Another Gun Dealer Drops “Smart Gun” after Death Threats

Sunday, May 04, 2014
Smart gun and watch (photo: Armatix)

A Maryland man has become the second gun store owner to rethink his position about selling the first “smart gun” in the United States after being hounded by gun-rights advocates.

Andy Raymond is a co-owner of Engage Armament in Rockville, Maryland, and he had tentatively decided to begin selling the Armatix iP1 handgun after the Oak Tree Gun Club in Newhall, California, had earlier had second thoughts about selling the gun.

 

The iP1 works in tandem with a special watch, and can’t be fired unless a five-digit code is entered into the watch, and the gun must be within 10 inches of the watch to operate. The primary market for such firearms is people who want to prevent children or thieves from using their gun.

 

But just as it happened in California, Raymond began to get protests and death threats from gun enthusiasts. “To me that is so fricking hypocritical,” Raymond had told The Washington Post before his decision to not sell the iP1. “That’s the antithesis of everything that we pro-gun, pro-Second Amendment people should be. You are not supposed to say a gun should be prohibited. Then you are being no different than the anti-gun people who say an AR-15 should be prohibited.”

 

Gun-rights advocates fear sales of smart guns because they’re afraid they will be mandated. New Jersey currently has a law stating that if smart guns go on sale anywhere in the country, within three years all guns sold in the Garden State must be smart guns.

 

Opponents of smart guns haven’t limited their bullying tactics to gun store owners. Belinda Padilla, who represents Armatix, has also been threatened, according to The New York Times.  “Right now, unfortunately, these organizations that are scaring everybody have the power,” Padilla said. “All we’re doing is providing extra levels of safety to your individual right to bear arms. And if you don’t want our gun, don’t buy it. It’s not for everyone.”

 

It’s certainly not for the person making this comment about Padilla on a pro-gun website: “I have no qualms with the idea of personally and professionally leveling the life of someone who has attempted to profit from disarming me and my fellow Americans.”

-Steve Straehley

 

To Learn More:

Maryland Dealer, Under Pressure From Gun-Rights Activists, Drops Plan To Sell Smart Gun (by Michael S. Rosenwald, Washington Post)
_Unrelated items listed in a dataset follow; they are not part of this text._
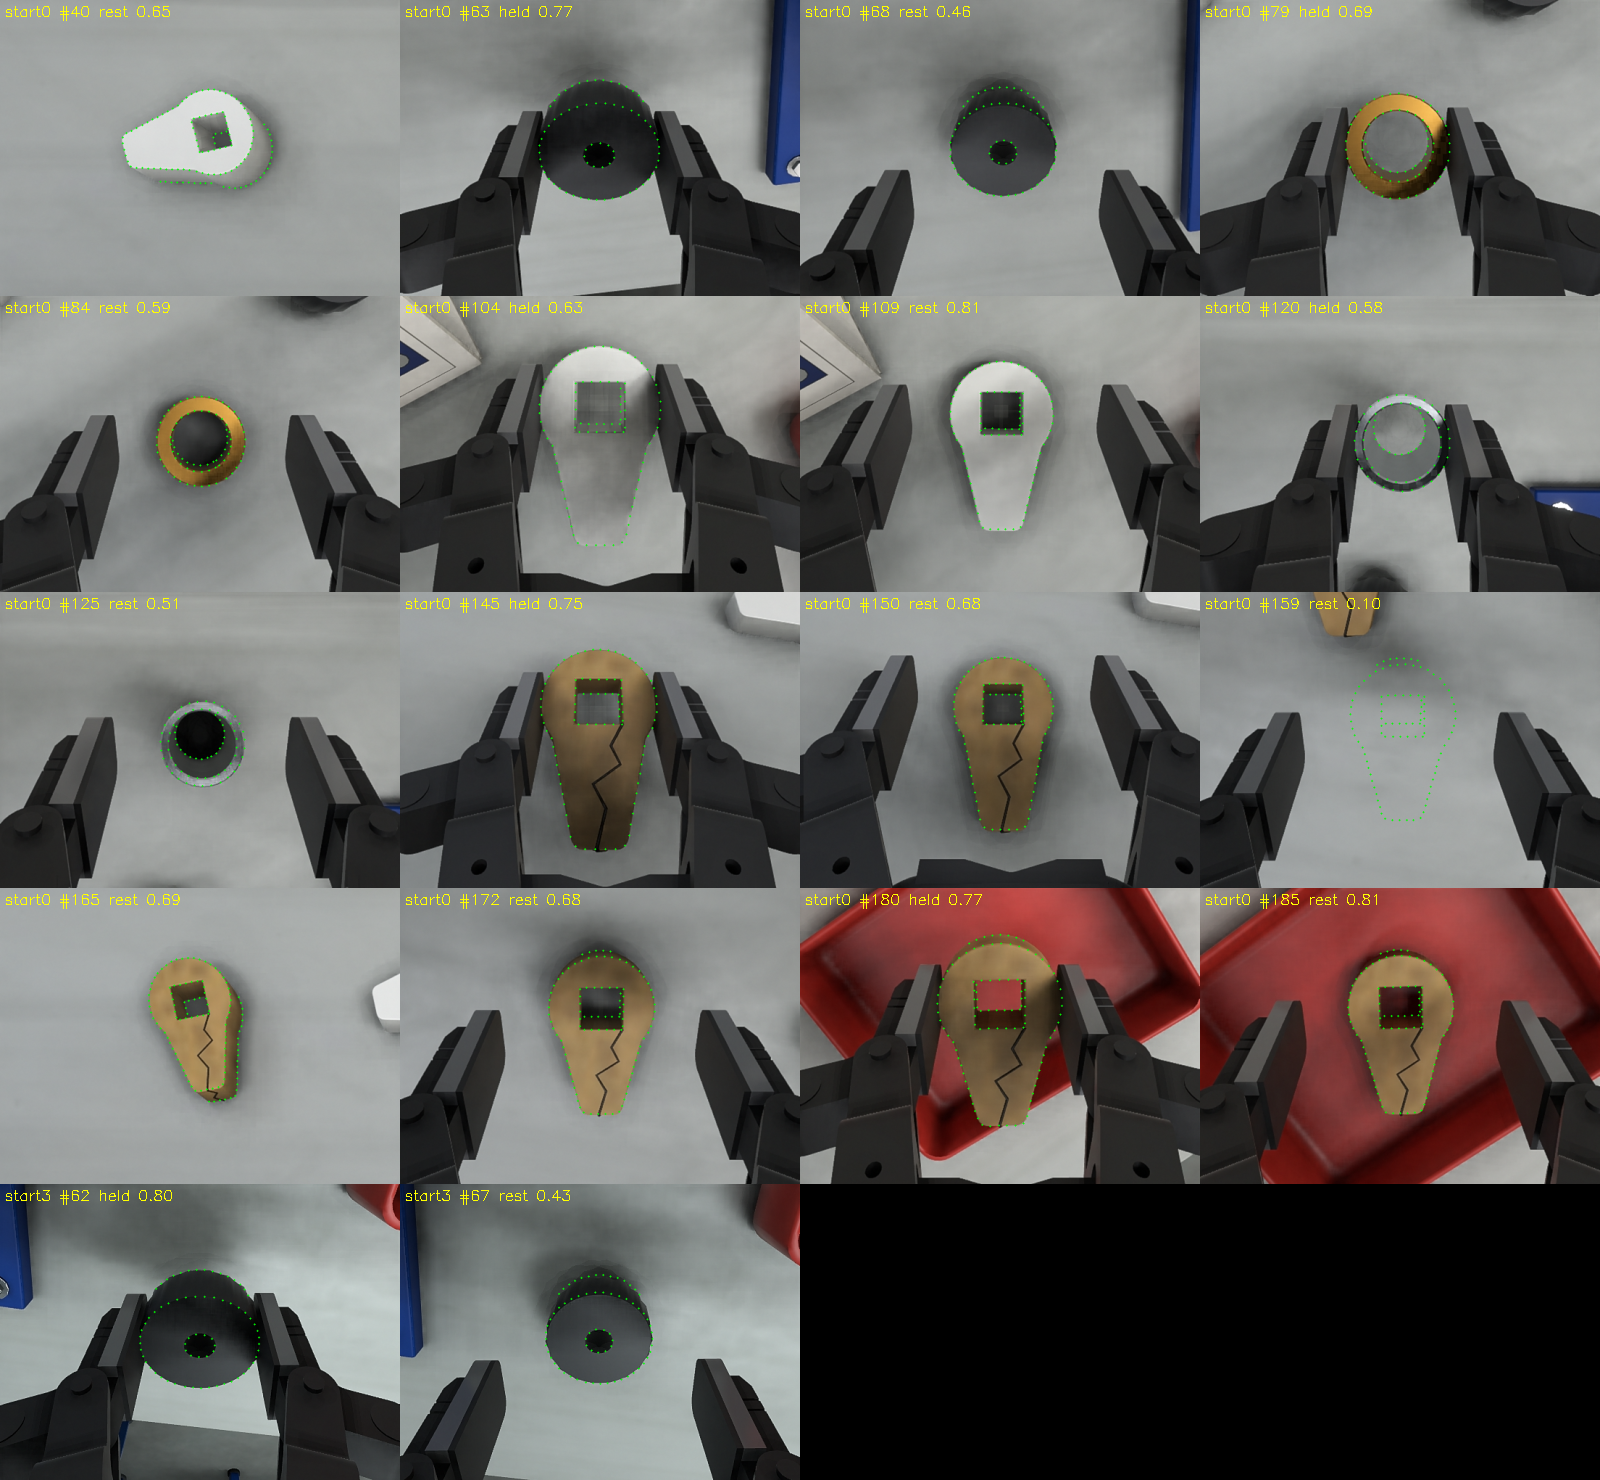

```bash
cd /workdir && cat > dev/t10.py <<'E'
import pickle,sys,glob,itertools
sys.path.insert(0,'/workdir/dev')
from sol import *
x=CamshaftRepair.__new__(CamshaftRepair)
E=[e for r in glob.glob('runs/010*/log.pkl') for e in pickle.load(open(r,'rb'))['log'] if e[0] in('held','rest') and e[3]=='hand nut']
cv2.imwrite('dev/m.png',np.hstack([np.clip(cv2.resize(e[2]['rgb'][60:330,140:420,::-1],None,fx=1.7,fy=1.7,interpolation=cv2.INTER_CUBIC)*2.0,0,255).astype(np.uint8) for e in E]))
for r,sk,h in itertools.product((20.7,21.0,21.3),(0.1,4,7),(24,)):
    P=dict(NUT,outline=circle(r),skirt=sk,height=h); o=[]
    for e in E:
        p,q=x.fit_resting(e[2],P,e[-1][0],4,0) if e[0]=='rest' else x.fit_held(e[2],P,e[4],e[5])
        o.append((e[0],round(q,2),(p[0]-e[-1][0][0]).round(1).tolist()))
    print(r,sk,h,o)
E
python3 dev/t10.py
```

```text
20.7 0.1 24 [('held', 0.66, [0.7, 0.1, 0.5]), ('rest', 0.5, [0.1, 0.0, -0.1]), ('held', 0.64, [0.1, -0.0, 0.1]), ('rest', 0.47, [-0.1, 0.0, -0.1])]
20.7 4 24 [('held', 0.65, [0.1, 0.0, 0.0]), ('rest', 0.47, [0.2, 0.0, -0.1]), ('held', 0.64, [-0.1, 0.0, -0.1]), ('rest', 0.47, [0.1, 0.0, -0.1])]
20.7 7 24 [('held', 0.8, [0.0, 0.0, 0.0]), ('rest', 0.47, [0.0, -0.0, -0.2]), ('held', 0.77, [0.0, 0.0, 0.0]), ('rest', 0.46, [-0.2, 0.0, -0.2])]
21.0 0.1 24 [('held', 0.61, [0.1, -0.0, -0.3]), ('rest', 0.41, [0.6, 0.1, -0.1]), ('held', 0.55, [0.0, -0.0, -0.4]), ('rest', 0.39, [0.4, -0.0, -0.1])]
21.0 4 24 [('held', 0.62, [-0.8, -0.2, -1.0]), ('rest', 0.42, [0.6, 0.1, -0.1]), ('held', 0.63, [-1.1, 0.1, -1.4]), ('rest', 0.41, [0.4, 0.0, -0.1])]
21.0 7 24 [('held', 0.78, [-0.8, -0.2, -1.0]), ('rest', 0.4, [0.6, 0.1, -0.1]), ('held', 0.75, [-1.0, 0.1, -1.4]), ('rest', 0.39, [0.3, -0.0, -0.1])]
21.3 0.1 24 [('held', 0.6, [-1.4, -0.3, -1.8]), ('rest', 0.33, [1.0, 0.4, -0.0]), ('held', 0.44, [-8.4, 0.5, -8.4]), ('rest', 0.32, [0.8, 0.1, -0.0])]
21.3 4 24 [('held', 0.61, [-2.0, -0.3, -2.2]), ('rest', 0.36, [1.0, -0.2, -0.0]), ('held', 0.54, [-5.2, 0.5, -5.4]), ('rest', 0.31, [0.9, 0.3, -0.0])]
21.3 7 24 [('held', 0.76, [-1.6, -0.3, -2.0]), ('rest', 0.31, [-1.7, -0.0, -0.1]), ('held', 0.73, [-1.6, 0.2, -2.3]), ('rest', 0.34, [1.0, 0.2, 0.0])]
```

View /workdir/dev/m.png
‘Smart’ Firearm Draws Wrath of the Gun Lobby (by Jeremy W. Peters, New York Times)

Store Selling “Smart Gun” Surrenders to Attacks on Online Forums (by Noel Brinkerhoff and Danny Biederman, AllGov)

Comments

Kelly 10 years ago
What are they afraid of, that some (most) of their fellow gun enthusiasts won't be smart enough to figure out how to use the smart gun?
rick 10 years ago
These gun enthusiasts need to look in a mirror. They are just as hypocritical as the gun control people are. It actions exactly like this that make the smart guns all the sense in the world.